The important part is step 6. Autofix that never gives up is how you get a runaway bill and a 40-commit PR. Codowave's loop is bounded by attempt count and the hard per-run cost ceiling.


What It Handles Well

  • Lint and format failures — the most common and most mechanical to fix.
  • Type errors — a missing annotation, a wrong import, a changed signature.
  • Failing unit tests — when the fix is in the code under test or an obviously stale assertion.
  • Build breaks — missing exports, bad paths, a dependency the diff forgot.
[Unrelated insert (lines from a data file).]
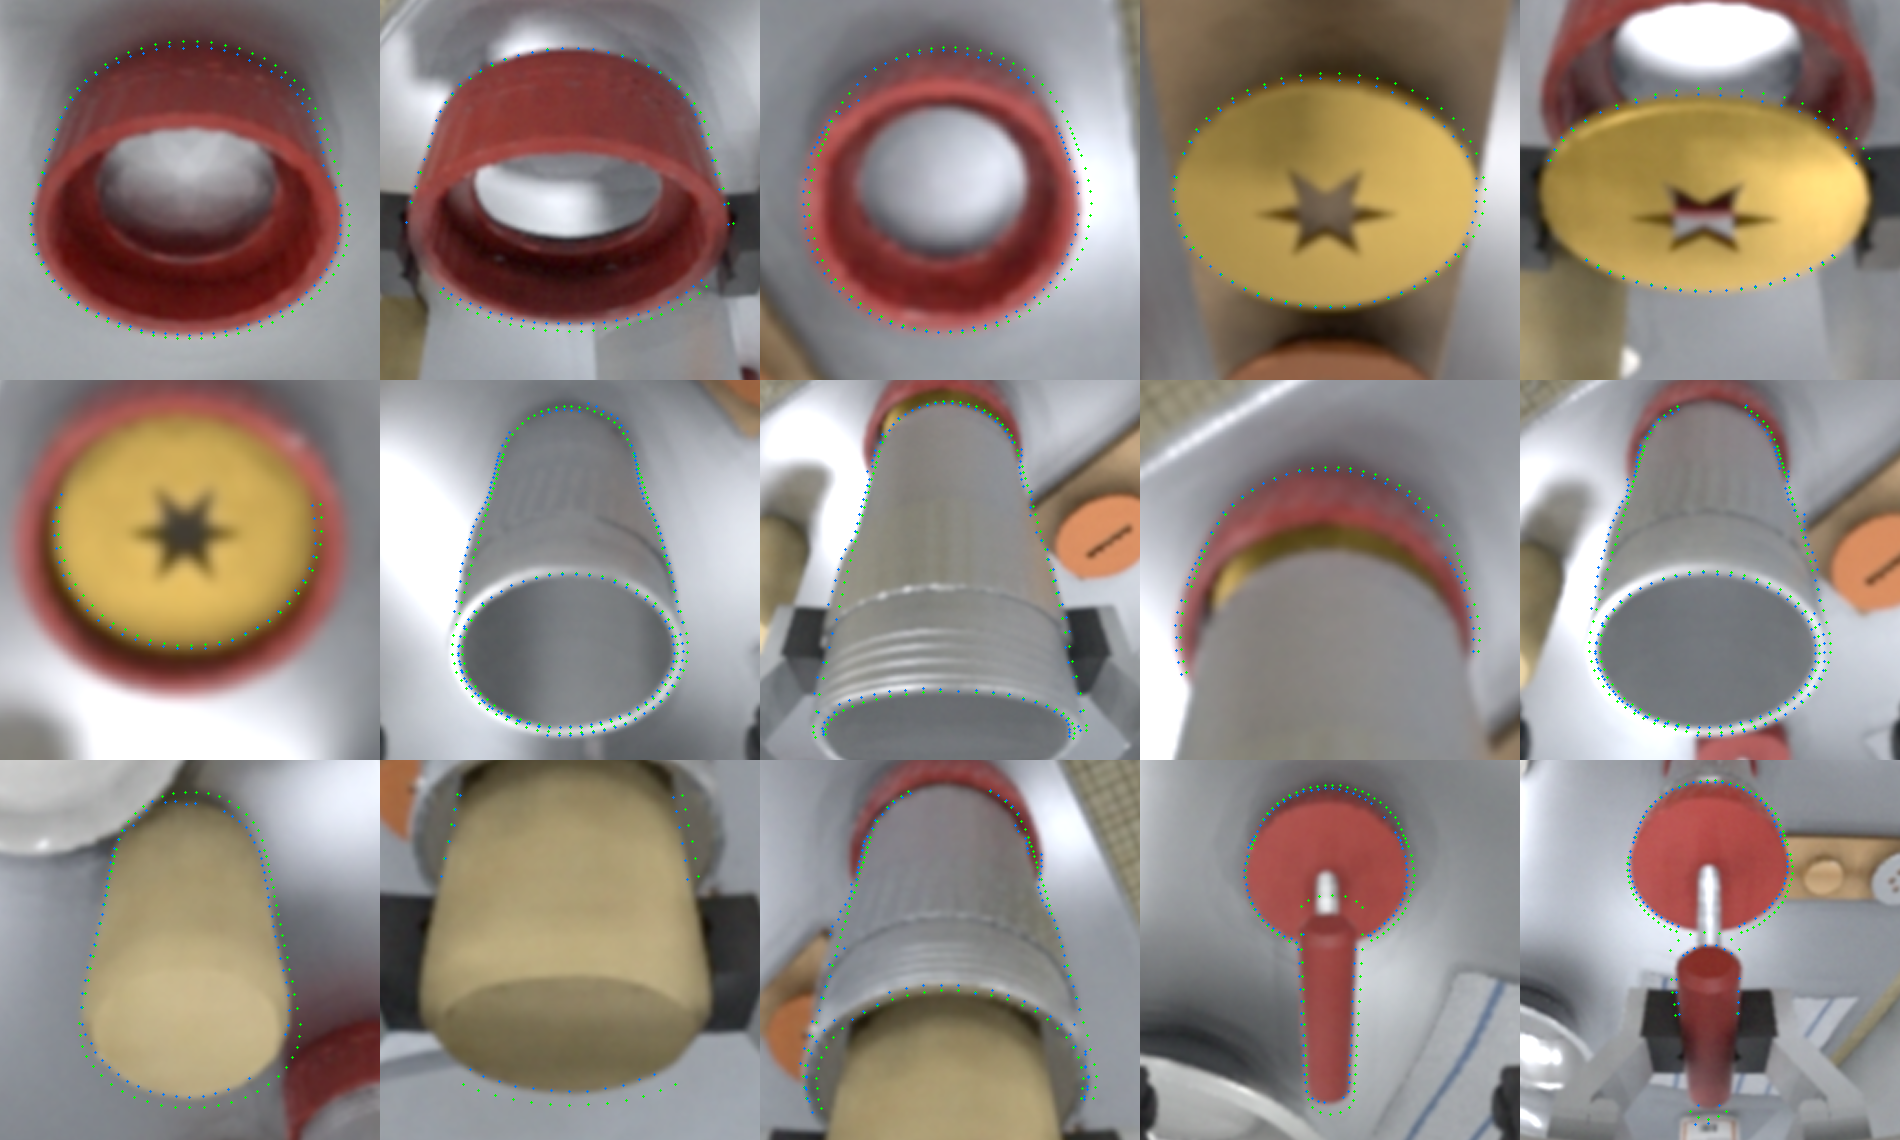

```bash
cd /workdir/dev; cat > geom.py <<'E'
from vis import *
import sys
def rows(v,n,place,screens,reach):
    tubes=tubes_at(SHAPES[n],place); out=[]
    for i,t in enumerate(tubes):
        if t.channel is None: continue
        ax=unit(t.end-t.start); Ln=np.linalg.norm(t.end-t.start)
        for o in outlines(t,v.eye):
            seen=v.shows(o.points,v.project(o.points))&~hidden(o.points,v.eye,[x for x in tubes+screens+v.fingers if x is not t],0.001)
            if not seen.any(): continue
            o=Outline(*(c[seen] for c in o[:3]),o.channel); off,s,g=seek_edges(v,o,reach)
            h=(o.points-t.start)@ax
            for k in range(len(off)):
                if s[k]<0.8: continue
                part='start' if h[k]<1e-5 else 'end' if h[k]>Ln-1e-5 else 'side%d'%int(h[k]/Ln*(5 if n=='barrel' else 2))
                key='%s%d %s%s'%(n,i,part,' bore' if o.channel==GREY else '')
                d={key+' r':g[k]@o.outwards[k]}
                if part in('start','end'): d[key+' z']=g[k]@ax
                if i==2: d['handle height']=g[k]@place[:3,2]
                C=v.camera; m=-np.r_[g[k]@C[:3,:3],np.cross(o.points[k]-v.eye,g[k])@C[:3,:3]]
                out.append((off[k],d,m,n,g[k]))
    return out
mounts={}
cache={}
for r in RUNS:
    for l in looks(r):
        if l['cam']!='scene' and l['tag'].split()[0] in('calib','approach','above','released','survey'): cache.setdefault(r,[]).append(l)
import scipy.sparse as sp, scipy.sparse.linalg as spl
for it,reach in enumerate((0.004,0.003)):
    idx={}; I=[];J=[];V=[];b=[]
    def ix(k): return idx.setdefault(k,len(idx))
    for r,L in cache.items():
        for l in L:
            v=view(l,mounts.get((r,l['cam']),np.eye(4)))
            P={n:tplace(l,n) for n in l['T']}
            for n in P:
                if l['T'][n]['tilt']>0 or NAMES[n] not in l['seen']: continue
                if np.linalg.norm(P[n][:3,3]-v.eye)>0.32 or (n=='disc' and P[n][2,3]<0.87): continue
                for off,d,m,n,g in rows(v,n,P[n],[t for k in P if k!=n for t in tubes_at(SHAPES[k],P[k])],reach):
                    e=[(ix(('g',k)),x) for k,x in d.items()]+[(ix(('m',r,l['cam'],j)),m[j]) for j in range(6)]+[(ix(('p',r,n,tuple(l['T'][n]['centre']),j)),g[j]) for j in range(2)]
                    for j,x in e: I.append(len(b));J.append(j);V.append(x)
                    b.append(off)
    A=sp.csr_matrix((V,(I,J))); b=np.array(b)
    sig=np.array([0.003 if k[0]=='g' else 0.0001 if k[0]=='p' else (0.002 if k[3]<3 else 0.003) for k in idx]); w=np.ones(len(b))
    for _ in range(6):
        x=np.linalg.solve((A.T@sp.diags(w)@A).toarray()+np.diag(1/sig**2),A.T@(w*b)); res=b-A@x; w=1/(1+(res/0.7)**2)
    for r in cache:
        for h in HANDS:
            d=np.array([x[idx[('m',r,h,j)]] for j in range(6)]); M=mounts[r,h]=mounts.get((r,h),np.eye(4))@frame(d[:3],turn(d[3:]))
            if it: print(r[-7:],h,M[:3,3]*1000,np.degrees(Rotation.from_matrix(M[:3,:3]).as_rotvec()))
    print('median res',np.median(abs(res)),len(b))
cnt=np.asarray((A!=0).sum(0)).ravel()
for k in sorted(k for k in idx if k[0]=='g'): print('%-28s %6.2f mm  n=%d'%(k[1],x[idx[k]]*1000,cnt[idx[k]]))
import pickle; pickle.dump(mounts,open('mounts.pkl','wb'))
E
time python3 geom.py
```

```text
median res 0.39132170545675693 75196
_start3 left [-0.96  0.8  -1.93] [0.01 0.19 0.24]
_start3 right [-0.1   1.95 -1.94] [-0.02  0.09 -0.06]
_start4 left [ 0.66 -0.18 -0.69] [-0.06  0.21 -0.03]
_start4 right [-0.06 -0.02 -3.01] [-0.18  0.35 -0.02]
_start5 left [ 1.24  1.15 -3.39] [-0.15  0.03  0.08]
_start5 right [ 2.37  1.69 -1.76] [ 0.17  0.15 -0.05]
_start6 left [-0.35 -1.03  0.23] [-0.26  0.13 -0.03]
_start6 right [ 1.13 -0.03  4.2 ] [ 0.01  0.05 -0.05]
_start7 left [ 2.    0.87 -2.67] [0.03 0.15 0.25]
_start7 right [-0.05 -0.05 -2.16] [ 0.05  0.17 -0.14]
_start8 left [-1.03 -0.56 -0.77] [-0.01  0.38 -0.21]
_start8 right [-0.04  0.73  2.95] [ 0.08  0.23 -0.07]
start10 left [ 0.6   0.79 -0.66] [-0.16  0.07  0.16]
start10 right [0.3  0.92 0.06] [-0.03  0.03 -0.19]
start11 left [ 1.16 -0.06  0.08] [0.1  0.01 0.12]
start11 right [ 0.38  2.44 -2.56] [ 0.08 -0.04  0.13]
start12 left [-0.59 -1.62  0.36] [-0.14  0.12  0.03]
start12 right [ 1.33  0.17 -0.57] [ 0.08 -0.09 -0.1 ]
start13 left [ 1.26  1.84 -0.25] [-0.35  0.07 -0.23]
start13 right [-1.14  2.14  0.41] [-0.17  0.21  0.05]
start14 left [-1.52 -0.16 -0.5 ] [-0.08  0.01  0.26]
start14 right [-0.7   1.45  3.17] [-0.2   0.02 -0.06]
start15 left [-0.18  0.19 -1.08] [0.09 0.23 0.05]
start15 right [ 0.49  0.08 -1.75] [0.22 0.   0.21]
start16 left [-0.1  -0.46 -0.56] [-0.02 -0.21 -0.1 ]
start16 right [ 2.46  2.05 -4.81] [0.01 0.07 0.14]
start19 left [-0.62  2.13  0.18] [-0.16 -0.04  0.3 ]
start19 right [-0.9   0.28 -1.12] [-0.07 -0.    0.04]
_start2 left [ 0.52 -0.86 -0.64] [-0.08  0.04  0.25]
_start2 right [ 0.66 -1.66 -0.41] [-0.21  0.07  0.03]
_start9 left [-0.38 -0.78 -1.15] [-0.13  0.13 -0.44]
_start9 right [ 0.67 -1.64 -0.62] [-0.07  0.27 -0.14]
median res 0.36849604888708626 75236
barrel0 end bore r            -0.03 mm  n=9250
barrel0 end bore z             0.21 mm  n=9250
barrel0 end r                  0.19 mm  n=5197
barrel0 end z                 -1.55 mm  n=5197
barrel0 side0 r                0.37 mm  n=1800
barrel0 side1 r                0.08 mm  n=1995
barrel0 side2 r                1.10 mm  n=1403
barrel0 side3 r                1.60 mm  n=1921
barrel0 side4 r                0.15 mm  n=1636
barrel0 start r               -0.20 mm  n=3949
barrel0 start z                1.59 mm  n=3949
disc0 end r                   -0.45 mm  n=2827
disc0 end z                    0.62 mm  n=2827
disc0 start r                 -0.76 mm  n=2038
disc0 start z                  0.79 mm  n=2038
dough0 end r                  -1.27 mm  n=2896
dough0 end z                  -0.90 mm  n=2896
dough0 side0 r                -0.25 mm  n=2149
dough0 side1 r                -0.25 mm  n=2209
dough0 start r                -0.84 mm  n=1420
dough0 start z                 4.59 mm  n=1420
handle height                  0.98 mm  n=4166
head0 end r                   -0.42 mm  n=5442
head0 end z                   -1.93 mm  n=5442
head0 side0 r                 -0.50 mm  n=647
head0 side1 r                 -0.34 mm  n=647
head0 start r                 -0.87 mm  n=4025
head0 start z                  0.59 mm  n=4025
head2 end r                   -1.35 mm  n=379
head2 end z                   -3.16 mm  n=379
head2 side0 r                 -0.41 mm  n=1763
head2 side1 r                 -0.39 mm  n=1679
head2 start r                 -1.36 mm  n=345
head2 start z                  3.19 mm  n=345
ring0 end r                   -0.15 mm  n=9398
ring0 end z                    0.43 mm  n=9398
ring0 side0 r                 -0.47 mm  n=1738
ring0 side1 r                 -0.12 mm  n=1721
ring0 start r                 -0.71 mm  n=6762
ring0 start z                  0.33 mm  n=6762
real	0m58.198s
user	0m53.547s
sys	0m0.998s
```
These are the failures that turn a finished PR into a half-hour of context-switching. They're exactly the kind of mechanical, well-signposted work an autonomous agent is good at.


Where It Stops

Codowave deliberately does not push through every failure:

  • Flaky tests — it can retry, but a genuinely non-deterministic test is flagged, not "fixed" by deleting it.
  • Failures that need a product decision — if the right fix is a judgment call, the agent surfaces it rather than guessing.
  • Infrastructure failures — a CI runner that can't reach a service isn't a code problem; the agent says so.
  • Repeated failure on the same cause — after N attempts it stops and hands off, with the diagnosis attached.

A good autofix loop knows when not to keep going. Deleting a failing test to make CI green is the kind of thing watch-only mode and review exist to catch.


PR-Comment Amendments

CI isn't the only trigger. If a reviewer comments @codowave on the PR with a change request, Codowave picks it up as an amendment to the same task, pushes the requested change, and re-runs checks. So the loop covers both machine feedback (CI) and human feedback (review comments) on the same PR.